2日経っても3日経っても、空は一向に明るくならなかった。そして、人々の不安につけ込むように一つの噂が巷に流れ始めた。
『式部卿宮が娶った同性の妻が変事を呼び寄せている』
人の口から口へと伝わり、噂は真実として形になって行く。
翔の耳に入った時には、惺は災厄を振り撒く悪鬼の如き存在にされていた。翔は昴に躊躇 いながらこの噂を話した。
噂は既に宮中に及び帝すら戸惑いをみせていた。陰陽頭は謹慎を命じられ、二人の異母兄は陰陽寮から追われた。昴たちは北山の別荘から、二条の屋敷には戻れなくなった。
魔の包囲網はジワジワと彼ら三人を圧し始めた。
夜毎に影無く出現する鬼に京の人々は怯え切っていた。惺が鬼に変じるとさえ噂する者まで出て来た。
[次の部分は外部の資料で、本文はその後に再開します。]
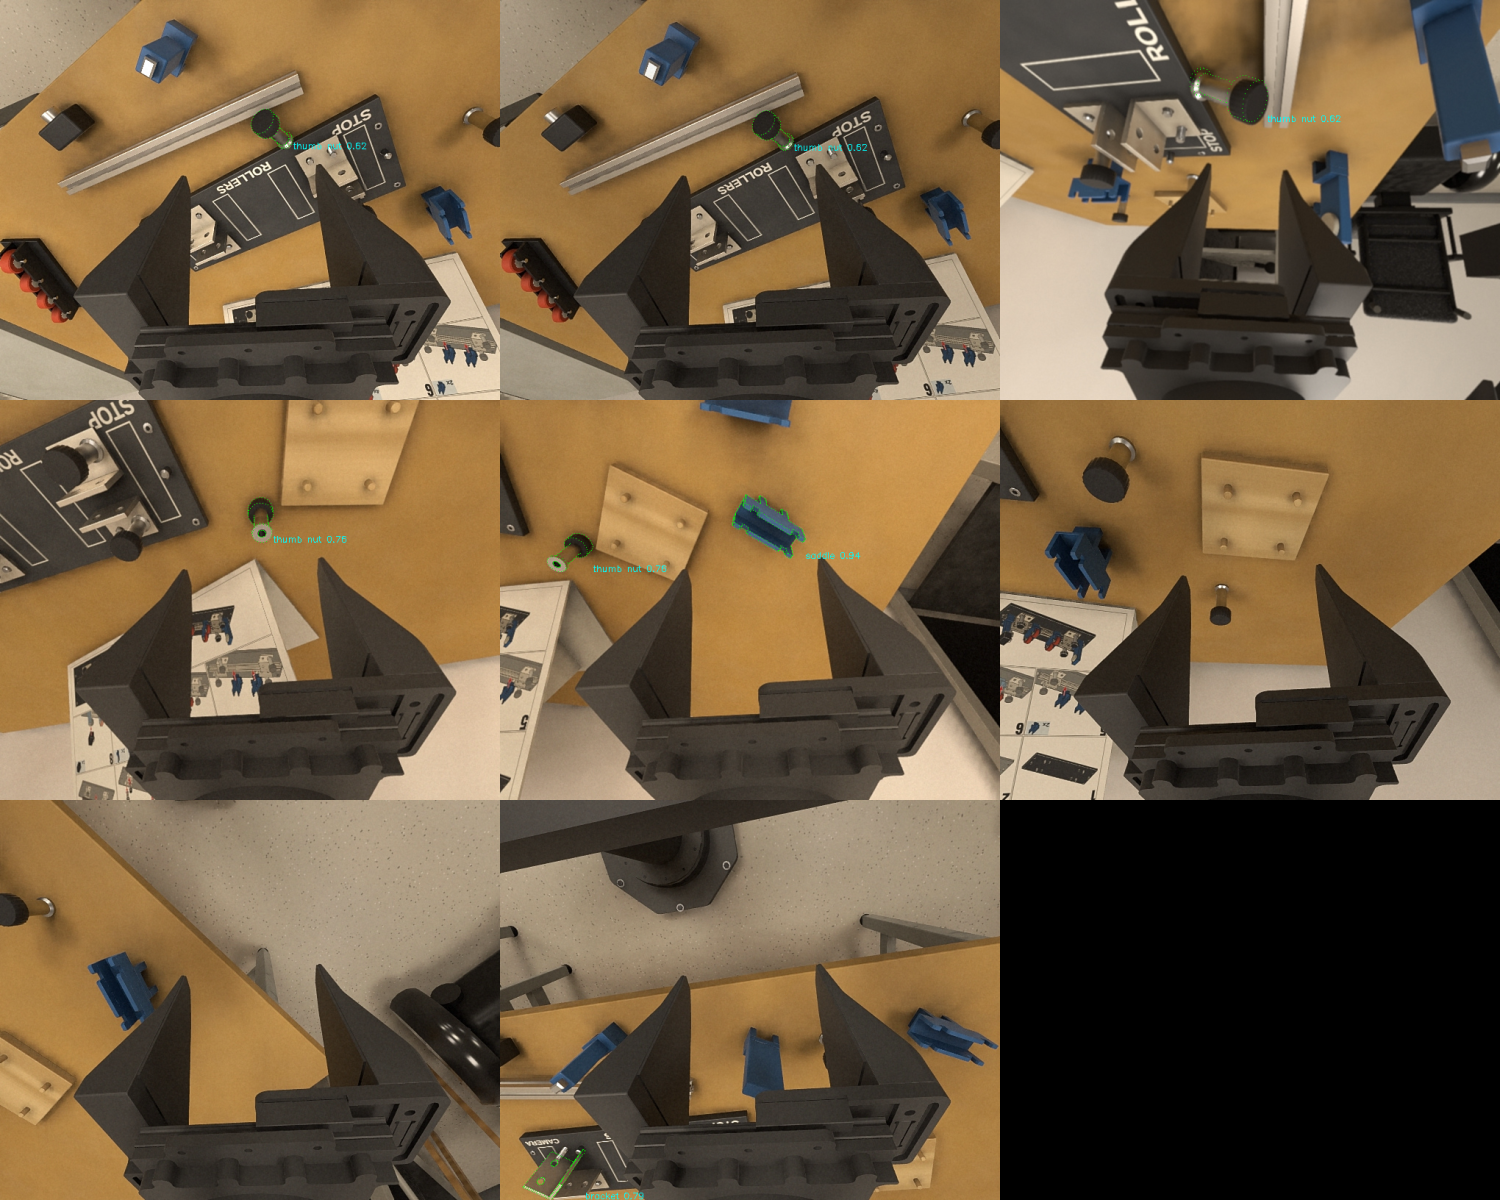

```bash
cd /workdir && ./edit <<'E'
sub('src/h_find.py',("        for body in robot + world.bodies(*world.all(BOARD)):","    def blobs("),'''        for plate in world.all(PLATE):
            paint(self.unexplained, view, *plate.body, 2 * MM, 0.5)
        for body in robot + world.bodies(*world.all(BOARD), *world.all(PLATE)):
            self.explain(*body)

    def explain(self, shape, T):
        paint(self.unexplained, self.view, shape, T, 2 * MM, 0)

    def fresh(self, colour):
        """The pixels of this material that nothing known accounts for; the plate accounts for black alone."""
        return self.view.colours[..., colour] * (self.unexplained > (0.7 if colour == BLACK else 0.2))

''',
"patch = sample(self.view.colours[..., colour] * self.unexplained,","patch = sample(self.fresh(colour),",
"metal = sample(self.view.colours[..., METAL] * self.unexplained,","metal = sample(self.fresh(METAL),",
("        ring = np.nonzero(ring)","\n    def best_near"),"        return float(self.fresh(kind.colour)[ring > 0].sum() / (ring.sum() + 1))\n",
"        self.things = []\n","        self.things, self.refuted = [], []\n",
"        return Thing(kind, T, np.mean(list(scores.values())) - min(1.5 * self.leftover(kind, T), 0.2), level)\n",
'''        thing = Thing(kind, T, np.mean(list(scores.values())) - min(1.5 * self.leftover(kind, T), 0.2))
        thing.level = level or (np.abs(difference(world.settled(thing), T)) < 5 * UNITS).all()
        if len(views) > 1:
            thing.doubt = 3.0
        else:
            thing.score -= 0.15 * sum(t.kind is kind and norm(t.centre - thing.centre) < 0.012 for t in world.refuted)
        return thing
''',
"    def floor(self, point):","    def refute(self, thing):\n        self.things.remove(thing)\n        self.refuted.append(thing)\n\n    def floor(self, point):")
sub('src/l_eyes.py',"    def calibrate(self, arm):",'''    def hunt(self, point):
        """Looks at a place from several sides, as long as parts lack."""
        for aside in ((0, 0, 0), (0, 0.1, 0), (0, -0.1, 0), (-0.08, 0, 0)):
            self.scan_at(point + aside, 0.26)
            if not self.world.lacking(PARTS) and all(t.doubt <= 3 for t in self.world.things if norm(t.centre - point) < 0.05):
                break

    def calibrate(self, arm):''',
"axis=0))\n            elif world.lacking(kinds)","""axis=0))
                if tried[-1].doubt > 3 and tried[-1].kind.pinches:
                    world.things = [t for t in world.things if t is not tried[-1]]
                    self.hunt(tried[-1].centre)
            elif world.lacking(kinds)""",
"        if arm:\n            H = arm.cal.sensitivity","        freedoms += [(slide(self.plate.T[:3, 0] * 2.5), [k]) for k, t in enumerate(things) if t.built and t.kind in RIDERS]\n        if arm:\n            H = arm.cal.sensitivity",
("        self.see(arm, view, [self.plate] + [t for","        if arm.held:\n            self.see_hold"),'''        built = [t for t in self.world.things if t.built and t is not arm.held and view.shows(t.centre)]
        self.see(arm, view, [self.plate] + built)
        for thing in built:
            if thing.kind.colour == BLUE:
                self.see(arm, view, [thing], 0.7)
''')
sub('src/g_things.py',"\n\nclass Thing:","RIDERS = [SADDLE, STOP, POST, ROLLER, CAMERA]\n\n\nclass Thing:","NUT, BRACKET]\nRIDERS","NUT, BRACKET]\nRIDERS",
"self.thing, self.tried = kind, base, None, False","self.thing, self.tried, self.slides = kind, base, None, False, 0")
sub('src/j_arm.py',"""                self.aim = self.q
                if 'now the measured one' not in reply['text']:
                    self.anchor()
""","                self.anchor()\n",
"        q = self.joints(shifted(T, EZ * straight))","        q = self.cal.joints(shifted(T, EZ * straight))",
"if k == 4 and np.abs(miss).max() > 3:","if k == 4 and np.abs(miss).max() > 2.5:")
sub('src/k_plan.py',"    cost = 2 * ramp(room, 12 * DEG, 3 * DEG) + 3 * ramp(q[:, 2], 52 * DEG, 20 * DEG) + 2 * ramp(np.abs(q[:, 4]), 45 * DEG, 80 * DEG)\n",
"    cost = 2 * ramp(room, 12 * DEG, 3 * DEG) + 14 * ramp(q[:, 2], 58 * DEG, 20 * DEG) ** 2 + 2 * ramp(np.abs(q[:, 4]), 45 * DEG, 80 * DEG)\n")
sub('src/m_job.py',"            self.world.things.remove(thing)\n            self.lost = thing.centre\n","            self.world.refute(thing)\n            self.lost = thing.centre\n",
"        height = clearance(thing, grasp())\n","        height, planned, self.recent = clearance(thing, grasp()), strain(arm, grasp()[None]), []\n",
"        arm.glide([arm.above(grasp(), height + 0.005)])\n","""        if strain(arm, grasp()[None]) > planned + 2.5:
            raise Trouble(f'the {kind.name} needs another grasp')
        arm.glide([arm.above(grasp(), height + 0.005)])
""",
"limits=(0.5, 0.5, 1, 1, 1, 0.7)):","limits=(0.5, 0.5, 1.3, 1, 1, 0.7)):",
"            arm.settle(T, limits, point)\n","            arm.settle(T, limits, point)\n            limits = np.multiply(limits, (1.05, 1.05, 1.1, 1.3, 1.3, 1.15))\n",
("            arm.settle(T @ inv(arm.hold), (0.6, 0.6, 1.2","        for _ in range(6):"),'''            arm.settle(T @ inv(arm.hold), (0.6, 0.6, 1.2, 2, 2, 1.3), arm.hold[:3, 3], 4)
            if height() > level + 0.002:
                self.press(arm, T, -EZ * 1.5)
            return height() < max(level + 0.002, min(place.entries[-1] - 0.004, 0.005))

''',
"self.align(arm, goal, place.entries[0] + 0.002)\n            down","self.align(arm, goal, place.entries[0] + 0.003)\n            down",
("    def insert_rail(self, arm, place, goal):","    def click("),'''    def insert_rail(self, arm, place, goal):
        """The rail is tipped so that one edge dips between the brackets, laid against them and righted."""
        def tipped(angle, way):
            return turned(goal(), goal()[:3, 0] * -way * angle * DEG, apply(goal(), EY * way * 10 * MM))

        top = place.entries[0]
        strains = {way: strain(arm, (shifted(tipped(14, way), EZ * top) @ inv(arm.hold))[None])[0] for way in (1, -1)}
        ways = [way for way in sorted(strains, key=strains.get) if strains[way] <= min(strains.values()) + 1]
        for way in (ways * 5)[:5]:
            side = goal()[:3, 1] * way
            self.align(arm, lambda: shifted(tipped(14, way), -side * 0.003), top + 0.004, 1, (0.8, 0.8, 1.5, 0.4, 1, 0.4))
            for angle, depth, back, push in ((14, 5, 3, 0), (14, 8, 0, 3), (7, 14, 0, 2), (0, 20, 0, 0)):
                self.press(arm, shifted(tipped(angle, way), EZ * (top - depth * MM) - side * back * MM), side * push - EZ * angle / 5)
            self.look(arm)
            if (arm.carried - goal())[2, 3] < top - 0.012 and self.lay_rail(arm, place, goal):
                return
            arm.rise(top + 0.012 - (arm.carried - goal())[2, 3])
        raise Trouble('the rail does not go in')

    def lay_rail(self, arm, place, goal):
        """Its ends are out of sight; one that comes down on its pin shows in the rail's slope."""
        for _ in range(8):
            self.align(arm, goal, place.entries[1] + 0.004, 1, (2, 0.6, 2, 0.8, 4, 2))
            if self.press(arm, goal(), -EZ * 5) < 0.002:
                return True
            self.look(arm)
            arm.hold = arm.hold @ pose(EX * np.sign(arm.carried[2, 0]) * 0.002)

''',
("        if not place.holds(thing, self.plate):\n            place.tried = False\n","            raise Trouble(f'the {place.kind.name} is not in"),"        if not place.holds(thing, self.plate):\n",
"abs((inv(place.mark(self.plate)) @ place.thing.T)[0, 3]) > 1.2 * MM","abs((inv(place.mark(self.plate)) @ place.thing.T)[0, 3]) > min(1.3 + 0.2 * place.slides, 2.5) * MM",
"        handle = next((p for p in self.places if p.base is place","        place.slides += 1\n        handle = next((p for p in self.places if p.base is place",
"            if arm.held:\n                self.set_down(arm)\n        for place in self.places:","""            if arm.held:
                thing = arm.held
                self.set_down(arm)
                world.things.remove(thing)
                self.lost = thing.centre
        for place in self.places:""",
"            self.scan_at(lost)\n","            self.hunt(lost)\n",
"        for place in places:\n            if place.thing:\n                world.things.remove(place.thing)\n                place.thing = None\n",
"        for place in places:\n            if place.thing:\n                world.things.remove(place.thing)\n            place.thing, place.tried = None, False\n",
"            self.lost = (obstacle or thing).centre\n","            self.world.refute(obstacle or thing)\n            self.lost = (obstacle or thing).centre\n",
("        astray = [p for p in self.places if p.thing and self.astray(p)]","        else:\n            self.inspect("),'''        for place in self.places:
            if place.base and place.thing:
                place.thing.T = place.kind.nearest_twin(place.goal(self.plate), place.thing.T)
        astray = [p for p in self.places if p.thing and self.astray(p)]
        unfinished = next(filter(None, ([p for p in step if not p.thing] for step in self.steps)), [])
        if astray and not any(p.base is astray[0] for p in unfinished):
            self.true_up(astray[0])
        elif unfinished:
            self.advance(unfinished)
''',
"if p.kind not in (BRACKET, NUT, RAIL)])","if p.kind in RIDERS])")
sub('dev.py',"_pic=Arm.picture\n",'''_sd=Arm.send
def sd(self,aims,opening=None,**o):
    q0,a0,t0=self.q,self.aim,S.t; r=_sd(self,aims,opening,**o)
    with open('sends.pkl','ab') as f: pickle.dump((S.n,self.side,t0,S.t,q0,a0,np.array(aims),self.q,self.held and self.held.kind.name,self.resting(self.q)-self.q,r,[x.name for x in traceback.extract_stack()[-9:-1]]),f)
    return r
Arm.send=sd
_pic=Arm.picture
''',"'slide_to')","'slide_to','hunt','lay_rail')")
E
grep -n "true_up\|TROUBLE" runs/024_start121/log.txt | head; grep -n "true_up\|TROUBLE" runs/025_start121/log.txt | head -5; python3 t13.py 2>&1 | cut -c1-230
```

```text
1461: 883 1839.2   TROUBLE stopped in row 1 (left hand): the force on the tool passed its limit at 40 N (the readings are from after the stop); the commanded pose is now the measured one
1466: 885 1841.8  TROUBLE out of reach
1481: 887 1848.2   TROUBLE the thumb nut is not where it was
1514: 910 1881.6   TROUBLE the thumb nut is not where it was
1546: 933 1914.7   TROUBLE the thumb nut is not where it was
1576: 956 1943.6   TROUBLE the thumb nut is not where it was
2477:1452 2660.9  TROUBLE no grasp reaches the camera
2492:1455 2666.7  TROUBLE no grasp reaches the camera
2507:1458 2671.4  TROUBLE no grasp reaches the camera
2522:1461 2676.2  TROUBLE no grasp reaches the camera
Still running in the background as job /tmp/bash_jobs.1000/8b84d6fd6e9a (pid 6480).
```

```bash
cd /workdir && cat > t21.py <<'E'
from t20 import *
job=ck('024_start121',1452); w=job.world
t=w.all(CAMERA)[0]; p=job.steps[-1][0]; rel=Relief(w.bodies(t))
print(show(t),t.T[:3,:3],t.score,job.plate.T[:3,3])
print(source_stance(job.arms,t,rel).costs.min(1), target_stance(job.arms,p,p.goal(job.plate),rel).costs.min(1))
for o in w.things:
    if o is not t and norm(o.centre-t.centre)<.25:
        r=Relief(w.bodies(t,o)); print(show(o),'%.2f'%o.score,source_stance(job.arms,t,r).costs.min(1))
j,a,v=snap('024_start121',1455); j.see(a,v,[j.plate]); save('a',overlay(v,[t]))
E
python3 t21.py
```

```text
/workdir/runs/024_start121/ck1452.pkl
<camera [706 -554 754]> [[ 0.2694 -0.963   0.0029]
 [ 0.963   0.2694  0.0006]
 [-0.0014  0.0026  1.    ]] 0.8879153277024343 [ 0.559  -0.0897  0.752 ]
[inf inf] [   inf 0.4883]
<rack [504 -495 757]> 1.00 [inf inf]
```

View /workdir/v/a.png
「昴さま…どうか、どうか、私をお見捨てくださりませ。元より魔性を呼ぶ身なれば、これ以上ご迷惑はおかけ出来ません」
出て行く。そうすれば昴と翔は禁裏へ帰れる。
「何を言う!」
顔色を変えた昴に惺は涙を浮かべた瞳で答えた。
「昴さまの妻にしていただき、私は幸せでございました。もう十分でございます」
この人とずっと暮らしていたかった。翔も一緒に暮らした日々は、穏やかで素晴らしかった。もっともっと勉学に励みたかった。だが結局は夢だった。
二人から離れれば、一溜まりもないだろう。魔虫に喰い殺されるのはわかっている。この身が滅びれば災厄を呼ぶ事もないだろう。
京から出来る限り離れよう。自分が動けば災厄はついて来る筈だ。尊き御身ながら対面をお許しくださった帝。美しく優しい御息所。
全てが夢……
「行かせぬ!これはお前の所為 ではない!」
「たとえそうでありましょうとも、一度たった噂は消えはいたしません。このままではお二方にも累は及びます。
昴さま…東の君さま…お別れでございます」
伏して別れを口にした。出来る限り早く、京を離れなければならない。
「痩せ馬を一頭、御餞別 にくださりませ」
惺はゆっくりと顔を上げて、最初で最後のおねだりをした。
「ならば私も参る」
「昴!?」
「昴さま!?」
驚きの声をあげた二人に昴は静かに告げた。
「もとより皇子としての身なれども東宮ではない。私一人がいなくても禁裏は困りはしないだろう」
生母の身分は高くない。高御座とも縁のない身である。何を惜しむ事があると言うのか。
「御息所さまが御嘆きになられます!」
何としても思いとどまらせなければ。尊き親王の昴を巻き添えにはしたくない。
「では、私の嘆きはどうすればよいのだ、惺?やっと巡り会えたそなたとの縁を、こんなに儚いもので終わらせよと申すか?そして私に残りの人生を如何に生きよと?」
「そうだな。俺たちは三人で一つじゃないか。京を去るならば一緒に、東国へでも参ろうではないか」
翔の言葉にも顔にも、迷いは一切見られなかった。
「東の君さま…」
「翔で良い」
惺を贄 にすれば、怪異はおさまるかもしれない。だが必ずという保証はない。惺だけが目的でこの怪異が起こっているのかどうか、本当のところは誰にもわかってはいないのだ。わからないものに贄を出しても、意味がないのではないか。まして惺に何の罪があると言うのだろうか?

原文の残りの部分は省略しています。